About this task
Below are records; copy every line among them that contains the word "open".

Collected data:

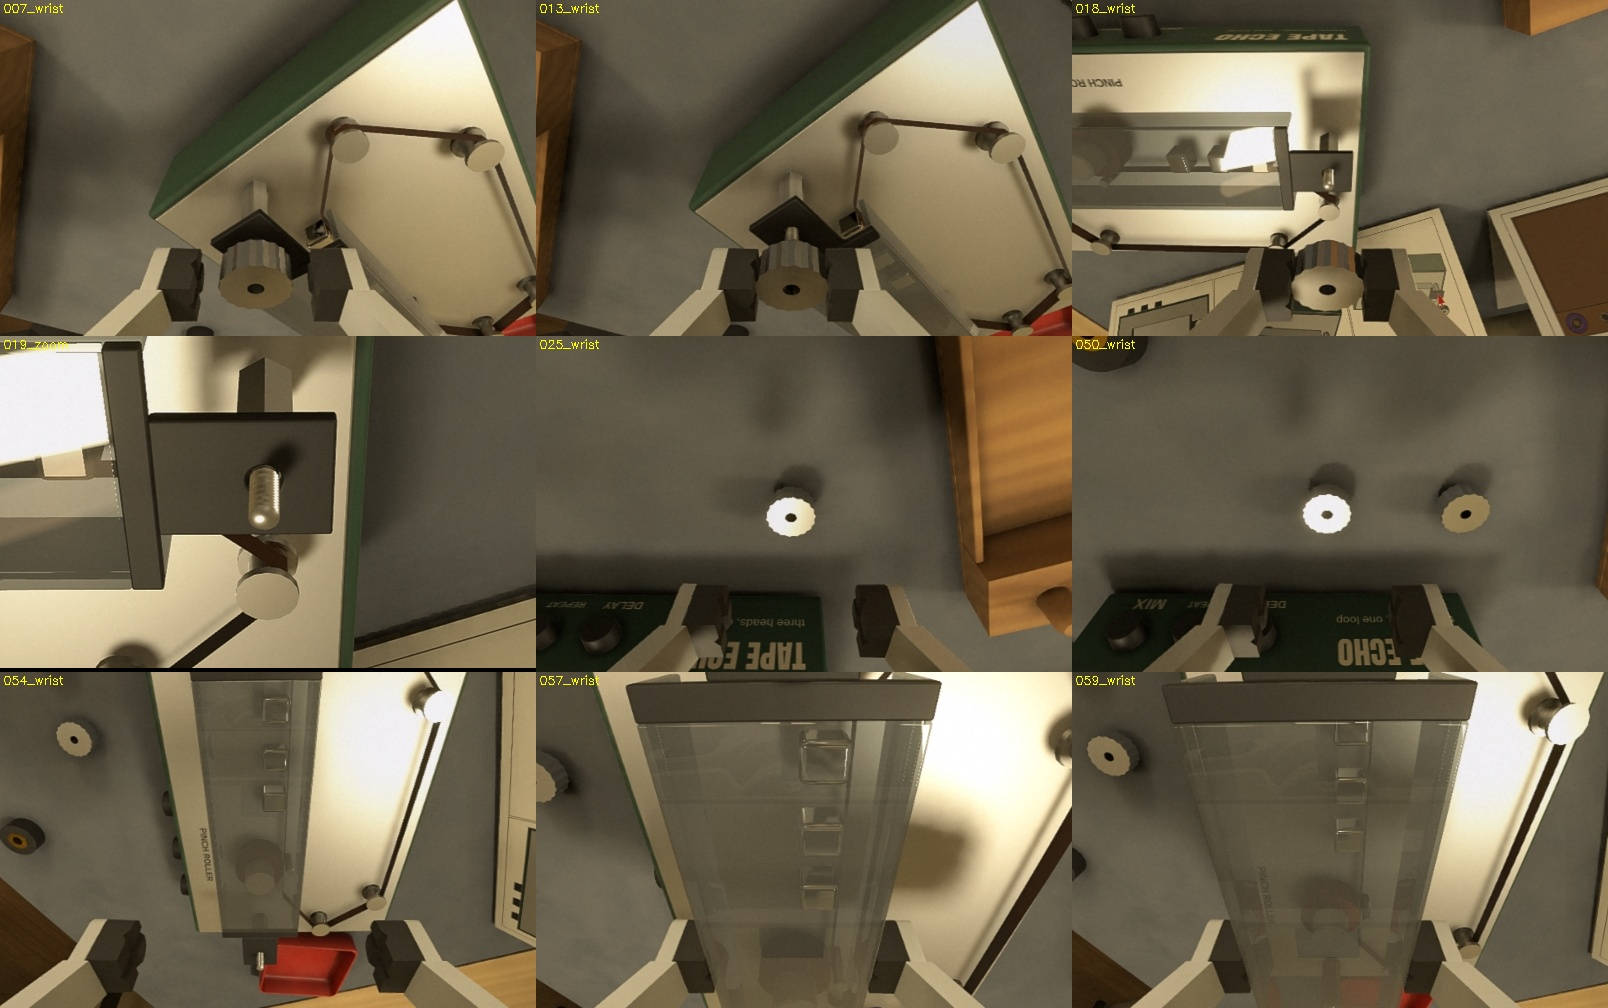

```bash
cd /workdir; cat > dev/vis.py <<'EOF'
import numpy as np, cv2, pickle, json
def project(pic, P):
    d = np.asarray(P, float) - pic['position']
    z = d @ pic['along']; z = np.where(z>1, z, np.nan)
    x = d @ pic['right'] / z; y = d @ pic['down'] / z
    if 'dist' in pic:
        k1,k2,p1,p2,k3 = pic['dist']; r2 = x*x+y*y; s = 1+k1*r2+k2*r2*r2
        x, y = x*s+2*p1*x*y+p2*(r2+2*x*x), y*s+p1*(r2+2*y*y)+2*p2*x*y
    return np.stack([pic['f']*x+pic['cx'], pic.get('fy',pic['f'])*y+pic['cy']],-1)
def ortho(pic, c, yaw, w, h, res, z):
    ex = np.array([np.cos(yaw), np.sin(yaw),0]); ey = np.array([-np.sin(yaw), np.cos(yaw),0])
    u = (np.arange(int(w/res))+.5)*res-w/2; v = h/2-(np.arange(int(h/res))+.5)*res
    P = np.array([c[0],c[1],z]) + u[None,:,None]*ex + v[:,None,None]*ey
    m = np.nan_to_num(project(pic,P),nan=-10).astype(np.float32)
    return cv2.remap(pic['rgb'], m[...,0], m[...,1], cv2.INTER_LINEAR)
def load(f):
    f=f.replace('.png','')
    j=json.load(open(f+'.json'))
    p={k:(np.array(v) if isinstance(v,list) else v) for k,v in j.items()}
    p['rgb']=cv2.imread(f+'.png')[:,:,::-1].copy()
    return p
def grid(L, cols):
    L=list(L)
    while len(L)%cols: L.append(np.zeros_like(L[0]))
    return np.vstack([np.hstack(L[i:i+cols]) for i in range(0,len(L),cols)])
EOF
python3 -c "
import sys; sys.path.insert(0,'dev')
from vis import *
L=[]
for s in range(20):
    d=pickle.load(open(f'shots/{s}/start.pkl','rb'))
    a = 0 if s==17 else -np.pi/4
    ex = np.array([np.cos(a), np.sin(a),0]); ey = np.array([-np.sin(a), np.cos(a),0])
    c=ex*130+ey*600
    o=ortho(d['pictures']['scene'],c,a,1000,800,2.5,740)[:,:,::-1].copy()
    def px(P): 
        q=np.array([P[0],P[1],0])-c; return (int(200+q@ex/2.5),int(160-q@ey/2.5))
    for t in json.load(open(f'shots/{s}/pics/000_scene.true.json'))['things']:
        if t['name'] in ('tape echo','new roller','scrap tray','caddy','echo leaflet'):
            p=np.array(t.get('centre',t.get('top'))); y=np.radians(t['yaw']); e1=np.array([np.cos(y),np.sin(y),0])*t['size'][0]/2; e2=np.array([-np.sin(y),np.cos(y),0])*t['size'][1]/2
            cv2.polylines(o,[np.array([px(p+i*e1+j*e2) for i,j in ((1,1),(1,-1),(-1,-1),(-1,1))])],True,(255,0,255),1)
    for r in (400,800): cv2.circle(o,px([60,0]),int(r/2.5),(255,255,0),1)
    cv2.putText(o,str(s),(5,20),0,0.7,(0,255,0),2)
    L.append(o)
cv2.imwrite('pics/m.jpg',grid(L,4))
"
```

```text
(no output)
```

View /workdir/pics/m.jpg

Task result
    j=json.load(open(f+'.json'))
    d=pickle.load(open(f'shots/{s}/start.pkl','rb'))
    for t in json.load(open(f'shots/{s}/pics/000_scene.true.json'))['things']:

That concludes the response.